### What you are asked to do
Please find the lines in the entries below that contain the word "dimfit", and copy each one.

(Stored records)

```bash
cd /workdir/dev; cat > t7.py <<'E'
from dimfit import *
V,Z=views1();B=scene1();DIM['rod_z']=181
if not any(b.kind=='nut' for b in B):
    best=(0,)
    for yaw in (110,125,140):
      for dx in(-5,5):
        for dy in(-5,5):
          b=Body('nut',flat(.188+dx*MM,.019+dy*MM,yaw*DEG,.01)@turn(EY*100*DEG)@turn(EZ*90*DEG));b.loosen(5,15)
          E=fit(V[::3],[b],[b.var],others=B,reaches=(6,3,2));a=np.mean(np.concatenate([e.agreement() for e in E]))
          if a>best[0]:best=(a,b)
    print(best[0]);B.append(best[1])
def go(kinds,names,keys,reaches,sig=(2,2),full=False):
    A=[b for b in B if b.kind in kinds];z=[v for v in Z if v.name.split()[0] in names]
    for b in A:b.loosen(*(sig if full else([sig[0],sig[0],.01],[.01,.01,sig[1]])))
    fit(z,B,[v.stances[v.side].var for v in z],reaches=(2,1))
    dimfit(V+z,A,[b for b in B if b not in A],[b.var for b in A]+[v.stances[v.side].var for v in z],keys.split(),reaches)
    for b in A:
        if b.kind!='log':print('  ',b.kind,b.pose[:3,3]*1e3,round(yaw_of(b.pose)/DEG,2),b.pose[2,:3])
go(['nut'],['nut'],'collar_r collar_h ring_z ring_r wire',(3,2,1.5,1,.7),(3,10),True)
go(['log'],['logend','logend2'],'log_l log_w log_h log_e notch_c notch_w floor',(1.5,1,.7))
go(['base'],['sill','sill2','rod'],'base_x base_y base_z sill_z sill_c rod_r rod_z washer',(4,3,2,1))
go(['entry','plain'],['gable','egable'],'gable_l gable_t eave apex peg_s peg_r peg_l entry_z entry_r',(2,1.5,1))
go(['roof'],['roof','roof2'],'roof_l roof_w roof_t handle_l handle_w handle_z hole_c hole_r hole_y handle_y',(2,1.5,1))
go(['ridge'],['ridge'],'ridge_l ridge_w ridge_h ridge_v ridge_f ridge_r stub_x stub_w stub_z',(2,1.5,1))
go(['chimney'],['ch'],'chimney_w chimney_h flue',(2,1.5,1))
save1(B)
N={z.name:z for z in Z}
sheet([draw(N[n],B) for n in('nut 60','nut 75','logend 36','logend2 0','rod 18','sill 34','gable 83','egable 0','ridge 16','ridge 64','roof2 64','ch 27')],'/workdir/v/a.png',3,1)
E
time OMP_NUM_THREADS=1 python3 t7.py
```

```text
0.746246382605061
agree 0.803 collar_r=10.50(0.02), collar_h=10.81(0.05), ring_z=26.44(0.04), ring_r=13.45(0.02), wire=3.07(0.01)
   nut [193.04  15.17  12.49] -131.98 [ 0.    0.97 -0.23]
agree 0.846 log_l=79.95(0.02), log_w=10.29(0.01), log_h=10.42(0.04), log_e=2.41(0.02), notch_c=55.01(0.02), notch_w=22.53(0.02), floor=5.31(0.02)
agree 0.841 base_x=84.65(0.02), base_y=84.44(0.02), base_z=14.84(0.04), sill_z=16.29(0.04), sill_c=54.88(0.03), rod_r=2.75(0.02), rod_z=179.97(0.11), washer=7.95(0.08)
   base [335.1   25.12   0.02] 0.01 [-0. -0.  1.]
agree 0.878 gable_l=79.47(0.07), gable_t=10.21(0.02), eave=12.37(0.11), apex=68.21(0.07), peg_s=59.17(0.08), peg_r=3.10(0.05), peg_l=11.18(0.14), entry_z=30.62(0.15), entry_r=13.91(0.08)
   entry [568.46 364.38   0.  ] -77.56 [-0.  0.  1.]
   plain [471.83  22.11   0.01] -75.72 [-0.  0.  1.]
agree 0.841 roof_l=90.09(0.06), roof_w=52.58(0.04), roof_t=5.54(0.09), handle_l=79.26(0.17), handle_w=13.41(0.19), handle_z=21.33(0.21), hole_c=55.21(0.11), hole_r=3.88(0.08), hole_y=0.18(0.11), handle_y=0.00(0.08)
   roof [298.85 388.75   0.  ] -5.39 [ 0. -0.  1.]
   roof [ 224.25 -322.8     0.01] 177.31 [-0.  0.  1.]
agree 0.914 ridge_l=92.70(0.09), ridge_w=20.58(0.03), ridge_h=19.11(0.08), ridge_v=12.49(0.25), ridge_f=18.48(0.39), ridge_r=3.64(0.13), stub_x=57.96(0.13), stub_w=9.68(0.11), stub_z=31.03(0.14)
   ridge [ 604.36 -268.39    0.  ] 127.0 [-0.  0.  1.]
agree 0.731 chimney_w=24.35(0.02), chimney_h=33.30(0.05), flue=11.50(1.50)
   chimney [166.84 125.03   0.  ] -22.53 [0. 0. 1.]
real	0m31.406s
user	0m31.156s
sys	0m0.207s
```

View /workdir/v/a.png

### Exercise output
from dimfit import *
    dimfit(V+z,A,[b for b in B if b not in A],[b.var for b in A]+[v.stances[v.side].var for v in z],keys.split(),reaches)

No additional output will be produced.